Akzeptanz der wiederkehrenden Beziehungstests:

Ist die Beziehung des Helfers verlässlich?
Kann ich vertrauen?
Werden von beiden Seiten Grenzen gesetzt und eingehalten?

Wie können Nahestehende Traumatisierten helfen?

Die meisten Menschen erholen sich besser, wenn sie sich mit anderen, die sich um sie sorgen, verbunden und von ihnen verstanden fühlen.
Über Dinge zu sprechen, die geschehen sind, kann dabei helfen, diese als weniger überwältigend wahrzunehmen.
Zeitweise kann es für die betroffenen Personen am besten sein, ohne reden zu müssen, einfach Zeit mit den Menschen zu verbringen, die ihnen nahestehen.

Gründe, warum Hilfe manchmal abgelehnt wird:

Sie wissen nicht genau, was ihnen gut tut
Sie möchten es vermeiden, über das Ereignis nachzudenken oder daran erinnert zu werden
Die bezweifeln, dass andere sie verstehen werden.
Se wissen nicht, wo sie Hilfe bekommen können.
Sie möchten andere nicht belasten
Sie schämen sich oder fühlen sich schwach.

Was Helfer tun können:

Zeigen Sie Interesse, Aufmerksamkeit und Fürsorge
Sprechen Sie über Reaktionen, die nach einem traumatischen Ereignis zu erwarten sind
Akzeptieren Sie, dass es eine Weile dauern kann, um so eine Belastung zu bewältigen
Helfen Sie dem Betroffenen, für sich positive Formen zu finden, mit den Folgen des Unglücks umzugehen
Seien Sie frei von Erwartungen und Beurteilungen
Wählen Sie einen ungestörten zeitlichen und räumlichen Rahmen für das Gespräch.
Glauben Sie daran, dass der Betroffene dazu im Stande ist, sich wieder zu erholen
Bieten Sie dem Betroffenen an, dass er, wann immer es nötig ist, mit Ihnen sprechen oder Zeit verbringen kann.
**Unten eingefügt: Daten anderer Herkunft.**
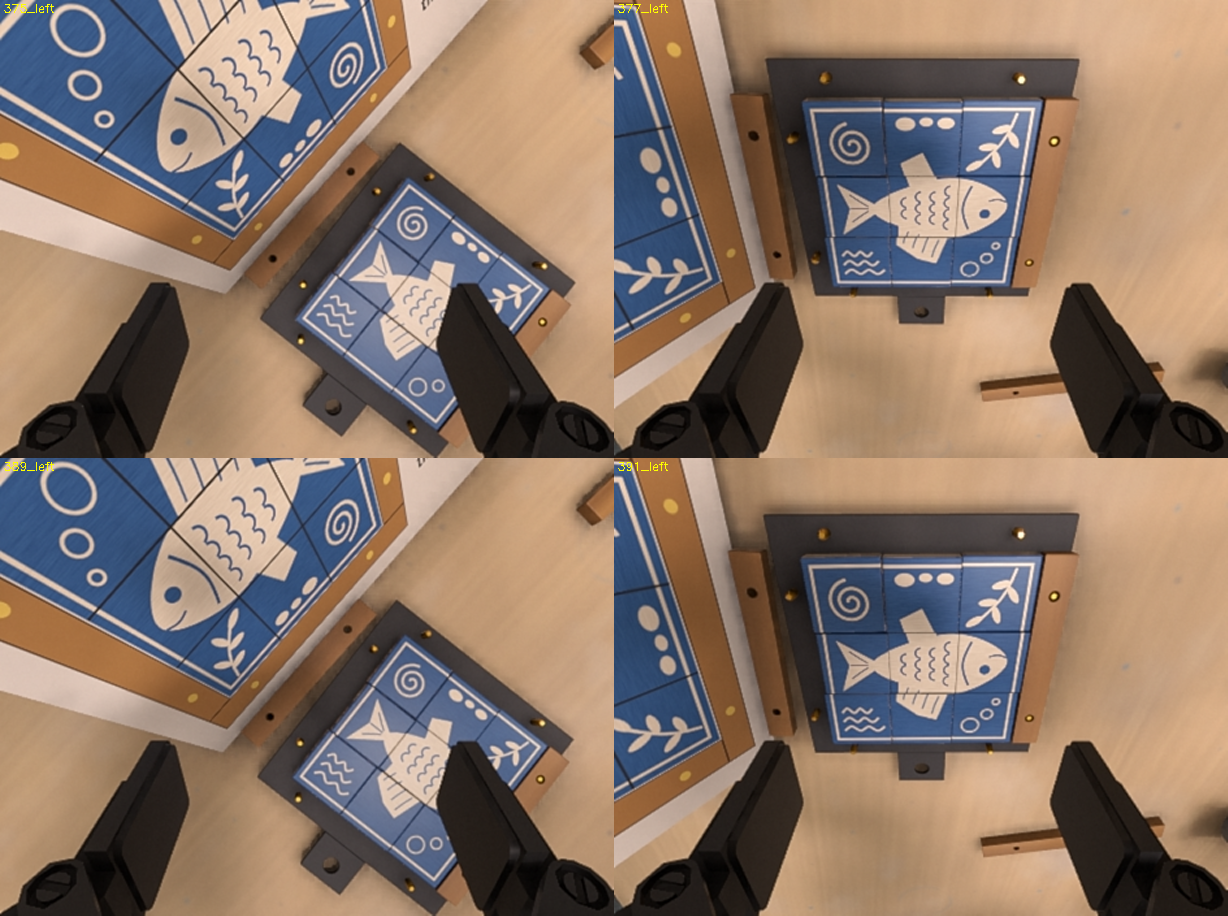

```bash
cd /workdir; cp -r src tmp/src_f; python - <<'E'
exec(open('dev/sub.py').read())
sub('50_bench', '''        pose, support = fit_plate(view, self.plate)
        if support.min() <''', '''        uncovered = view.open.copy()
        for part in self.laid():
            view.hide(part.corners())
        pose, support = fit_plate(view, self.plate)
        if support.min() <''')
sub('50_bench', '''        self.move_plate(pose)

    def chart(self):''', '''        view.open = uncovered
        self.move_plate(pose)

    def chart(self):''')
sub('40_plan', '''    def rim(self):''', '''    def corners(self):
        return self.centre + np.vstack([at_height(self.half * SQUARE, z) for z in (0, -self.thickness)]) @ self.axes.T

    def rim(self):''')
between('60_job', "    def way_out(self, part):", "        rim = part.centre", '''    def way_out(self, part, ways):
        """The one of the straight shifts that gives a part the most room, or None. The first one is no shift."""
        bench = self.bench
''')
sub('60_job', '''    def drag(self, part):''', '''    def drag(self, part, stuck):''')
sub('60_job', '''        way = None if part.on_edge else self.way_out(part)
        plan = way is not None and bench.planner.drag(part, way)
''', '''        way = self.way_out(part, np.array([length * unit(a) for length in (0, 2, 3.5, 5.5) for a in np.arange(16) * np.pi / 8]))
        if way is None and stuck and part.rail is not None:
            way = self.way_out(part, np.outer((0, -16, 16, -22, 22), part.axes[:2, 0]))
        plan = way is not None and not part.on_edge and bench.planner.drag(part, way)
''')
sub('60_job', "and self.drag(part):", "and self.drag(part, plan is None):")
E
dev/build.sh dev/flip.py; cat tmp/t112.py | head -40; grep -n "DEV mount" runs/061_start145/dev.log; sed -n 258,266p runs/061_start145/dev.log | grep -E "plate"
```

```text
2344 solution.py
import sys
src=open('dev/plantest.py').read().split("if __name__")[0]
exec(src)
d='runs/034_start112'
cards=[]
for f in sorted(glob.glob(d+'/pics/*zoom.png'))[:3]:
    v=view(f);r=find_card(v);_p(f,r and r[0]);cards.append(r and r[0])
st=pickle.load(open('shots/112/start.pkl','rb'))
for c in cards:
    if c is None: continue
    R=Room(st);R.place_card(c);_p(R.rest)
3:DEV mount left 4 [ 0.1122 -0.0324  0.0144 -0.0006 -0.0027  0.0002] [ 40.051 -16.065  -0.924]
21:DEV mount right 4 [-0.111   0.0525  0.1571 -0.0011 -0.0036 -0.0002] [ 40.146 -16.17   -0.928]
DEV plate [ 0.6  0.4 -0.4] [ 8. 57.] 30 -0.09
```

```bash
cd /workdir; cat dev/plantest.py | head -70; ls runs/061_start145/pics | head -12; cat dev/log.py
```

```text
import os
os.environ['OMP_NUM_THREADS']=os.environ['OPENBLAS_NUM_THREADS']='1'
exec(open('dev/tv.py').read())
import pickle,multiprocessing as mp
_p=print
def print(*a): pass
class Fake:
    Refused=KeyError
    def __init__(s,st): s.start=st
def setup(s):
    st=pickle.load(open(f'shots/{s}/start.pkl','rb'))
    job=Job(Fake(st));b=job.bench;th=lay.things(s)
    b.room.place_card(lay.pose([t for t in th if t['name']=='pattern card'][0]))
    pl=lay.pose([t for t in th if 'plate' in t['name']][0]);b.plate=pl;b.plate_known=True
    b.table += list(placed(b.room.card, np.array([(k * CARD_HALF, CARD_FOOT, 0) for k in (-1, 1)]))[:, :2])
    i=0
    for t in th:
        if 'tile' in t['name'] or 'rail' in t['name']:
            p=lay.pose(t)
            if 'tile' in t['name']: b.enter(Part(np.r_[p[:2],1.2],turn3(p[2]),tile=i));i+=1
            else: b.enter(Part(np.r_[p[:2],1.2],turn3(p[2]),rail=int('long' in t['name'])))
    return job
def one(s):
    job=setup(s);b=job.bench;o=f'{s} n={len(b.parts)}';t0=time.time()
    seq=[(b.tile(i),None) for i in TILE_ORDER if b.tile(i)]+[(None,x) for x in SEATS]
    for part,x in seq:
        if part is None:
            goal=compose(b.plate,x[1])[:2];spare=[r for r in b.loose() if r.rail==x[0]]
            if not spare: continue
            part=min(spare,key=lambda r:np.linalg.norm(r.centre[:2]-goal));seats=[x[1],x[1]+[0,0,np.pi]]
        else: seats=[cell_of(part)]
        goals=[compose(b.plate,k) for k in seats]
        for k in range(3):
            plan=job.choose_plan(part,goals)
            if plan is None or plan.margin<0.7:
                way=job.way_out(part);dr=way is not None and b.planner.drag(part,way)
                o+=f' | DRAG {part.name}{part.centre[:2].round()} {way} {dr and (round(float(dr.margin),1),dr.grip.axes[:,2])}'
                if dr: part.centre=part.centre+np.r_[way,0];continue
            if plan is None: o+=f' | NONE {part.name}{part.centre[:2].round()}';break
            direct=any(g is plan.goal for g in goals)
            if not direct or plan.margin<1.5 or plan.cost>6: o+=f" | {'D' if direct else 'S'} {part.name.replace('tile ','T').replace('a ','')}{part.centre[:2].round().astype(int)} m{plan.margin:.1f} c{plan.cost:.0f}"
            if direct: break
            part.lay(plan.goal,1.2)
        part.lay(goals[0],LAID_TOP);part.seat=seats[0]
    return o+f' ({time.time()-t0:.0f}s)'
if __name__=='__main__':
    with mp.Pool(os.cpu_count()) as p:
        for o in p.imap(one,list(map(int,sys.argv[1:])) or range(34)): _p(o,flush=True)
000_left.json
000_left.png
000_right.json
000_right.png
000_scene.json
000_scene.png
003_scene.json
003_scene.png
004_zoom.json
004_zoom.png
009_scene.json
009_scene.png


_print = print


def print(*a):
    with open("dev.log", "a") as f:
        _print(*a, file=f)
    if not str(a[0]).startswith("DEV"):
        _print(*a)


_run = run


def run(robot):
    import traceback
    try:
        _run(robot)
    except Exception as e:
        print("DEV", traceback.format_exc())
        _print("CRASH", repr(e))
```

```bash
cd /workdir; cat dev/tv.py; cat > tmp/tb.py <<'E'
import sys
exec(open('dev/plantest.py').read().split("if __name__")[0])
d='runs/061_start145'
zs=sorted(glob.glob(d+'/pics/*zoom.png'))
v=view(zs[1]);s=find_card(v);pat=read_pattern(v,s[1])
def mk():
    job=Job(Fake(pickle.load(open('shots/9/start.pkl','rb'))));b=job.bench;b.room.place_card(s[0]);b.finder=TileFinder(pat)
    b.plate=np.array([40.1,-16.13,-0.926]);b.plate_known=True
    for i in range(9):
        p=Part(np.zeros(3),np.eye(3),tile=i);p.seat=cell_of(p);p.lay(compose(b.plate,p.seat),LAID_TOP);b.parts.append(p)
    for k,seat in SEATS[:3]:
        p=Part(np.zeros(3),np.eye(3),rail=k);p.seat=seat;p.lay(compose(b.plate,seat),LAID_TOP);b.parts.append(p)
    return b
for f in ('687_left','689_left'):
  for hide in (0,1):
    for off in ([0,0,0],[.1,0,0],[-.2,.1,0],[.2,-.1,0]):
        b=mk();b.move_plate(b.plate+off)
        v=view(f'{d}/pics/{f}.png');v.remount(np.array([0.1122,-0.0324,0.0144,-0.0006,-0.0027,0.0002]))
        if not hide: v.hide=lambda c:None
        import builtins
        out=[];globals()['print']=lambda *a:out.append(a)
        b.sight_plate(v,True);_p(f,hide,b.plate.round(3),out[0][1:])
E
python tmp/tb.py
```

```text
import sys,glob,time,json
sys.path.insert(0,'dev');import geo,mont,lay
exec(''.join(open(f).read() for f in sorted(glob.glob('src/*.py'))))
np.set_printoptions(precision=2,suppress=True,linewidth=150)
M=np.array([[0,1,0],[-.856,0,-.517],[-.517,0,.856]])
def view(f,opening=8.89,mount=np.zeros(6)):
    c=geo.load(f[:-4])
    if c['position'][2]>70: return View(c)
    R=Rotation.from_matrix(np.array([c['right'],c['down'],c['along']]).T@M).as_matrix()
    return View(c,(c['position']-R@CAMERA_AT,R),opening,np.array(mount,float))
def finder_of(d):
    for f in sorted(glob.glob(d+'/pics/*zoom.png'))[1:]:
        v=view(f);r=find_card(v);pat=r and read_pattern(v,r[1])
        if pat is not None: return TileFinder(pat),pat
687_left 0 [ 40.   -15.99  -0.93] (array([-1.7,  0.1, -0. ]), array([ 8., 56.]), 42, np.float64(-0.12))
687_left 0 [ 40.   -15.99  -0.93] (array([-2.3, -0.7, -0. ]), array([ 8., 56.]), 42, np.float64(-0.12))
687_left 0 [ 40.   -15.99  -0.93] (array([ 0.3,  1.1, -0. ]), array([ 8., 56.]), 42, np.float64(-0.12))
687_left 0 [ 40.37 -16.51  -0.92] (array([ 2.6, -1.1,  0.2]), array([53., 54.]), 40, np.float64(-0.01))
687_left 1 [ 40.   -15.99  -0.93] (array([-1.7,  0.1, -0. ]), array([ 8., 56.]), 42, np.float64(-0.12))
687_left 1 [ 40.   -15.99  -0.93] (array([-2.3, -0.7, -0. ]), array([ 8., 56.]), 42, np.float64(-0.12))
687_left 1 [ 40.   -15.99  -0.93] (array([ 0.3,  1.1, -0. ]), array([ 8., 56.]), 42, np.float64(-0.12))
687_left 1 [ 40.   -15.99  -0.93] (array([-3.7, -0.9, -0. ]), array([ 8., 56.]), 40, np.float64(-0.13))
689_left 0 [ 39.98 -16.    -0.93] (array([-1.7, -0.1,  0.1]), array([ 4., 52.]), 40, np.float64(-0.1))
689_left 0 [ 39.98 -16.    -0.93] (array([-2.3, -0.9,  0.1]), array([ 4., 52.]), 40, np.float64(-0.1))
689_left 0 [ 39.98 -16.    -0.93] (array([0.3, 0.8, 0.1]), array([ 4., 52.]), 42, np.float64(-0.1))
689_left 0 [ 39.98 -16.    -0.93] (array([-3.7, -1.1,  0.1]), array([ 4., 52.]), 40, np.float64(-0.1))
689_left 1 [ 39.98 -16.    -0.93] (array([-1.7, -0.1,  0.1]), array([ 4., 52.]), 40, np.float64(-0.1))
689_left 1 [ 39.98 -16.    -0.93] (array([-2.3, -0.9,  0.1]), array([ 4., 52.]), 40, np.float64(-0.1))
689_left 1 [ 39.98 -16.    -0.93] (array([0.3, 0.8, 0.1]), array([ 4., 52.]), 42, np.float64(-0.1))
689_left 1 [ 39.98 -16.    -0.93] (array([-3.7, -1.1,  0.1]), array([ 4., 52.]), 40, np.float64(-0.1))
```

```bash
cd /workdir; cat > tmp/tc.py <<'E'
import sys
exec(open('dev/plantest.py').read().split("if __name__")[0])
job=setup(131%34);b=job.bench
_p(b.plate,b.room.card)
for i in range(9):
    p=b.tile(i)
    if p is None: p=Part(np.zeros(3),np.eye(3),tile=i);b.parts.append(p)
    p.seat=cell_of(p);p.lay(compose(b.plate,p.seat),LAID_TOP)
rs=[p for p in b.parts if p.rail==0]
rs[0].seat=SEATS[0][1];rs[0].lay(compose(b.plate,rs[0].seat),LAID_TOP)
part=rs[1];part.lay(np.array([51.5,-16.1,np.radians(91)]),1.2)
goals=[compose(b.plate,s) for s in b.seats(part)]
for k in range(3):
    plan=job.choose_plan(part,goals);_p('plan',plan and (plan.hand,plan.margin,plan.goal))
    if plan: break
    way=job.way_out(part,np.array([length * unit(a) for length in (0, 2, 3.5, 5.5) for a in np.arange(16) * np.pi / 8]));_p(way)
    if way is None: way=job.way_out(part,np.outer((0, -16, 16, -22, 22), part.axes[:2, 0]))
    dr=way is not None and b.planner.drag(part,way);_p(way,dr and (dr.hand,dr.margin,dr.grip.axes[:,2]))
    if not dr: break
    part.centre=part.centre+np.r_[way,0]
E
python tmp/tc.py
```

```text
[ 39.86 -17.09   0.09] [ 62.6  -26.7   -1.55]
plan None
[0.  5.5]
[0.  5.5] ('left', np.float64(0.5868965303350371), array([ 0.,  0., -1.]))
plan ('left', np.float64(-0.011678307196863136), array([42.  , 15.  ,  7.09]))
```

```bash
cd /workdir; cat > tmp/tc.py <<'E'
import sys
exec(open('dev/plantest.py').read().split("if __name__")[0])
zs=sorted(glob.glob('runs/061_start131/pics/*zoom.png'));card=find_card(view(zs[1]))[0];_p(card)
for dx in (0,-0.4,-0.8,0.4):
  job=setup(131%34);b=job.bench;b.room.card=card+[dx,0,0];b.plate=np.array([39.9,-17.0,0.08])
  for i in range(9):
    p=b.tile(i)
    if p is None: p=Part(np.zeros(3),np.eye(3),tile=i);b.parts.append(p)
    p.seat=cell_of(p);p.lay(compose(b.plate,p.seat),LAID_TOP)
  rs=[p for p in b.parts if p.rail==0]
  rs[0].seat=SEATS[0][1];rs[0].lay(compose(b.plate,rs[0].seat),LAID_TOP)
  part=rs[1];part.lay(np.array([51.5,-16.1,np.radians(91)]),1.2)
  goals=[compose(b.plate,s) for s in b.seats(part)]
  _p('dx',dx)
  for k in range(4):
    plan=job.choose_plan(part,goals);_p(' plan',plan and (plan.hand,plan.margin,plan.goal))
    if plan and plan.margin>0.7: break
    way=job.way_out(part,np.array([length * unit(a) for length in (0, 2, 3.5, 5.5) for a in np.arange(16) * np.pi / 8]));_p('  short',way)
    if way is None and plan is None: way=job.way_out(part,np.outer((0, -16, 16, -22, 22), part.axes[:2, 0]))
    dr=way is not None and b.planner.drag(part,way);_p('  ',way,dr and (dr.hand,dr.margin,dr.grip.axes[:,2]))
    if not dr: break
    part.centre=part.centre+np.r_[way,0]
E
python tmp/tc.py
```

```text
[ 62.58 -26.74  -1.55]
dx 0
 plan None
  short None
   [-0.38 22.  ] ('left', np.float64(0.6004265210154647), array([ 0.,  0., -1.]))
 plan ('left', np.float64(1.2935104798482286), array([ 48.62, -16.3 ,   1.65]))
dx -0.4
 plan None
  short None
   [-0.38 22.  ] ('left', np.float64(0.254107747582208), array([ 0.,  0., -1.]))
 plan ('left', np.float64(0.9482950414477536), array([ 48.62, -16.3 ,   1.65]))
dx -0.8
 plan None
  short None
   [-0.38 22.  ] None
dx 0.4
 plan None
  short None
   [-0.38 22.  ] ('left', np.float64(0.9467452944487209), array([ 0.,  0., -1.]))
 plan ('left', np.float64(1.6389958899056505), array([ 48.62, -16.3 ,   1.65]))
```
Was Sie vermeiden sollten:

Dem Betroffenen sagen, dass alles in Ordnung kommt oder dass er einfach damit fertig werden soll.
Ihre eigenen Erfahrungen mitteilen, ohne dem anderen zuzuhören
Den Betroffenen davon abhalten, von dem zu sprechen, was ihn belastet
Sich so zu verhalten, als sei jemand schwach oder würde übertreiben.
Ratschläge erteilen, ohne sich die Bedenken des anderen anzuhören oder zu fragen, was dem Betroffenen gut tut
Ihnen zu sagen, dass sie froh sein können, dass es nicht schlimmer gekommen ist

Wenn Ihre Unterstützung nicht ausreicht:

Teilen Sie dem Betroffenen mit, dass Experten der Meinung sind, dass Vermeidung und Rückzug voraussichtlich das Leid verstärken, während soziale Unterstützung die Erholung fördert.
Ermuntern Sie den Betroffenen, mit einem psychologischen oder medizinischen Berater zu reden.
Gewinnen Sie andere in Ihrem sozialen Umfeld dafür, gemeinsam der Person zu helfen.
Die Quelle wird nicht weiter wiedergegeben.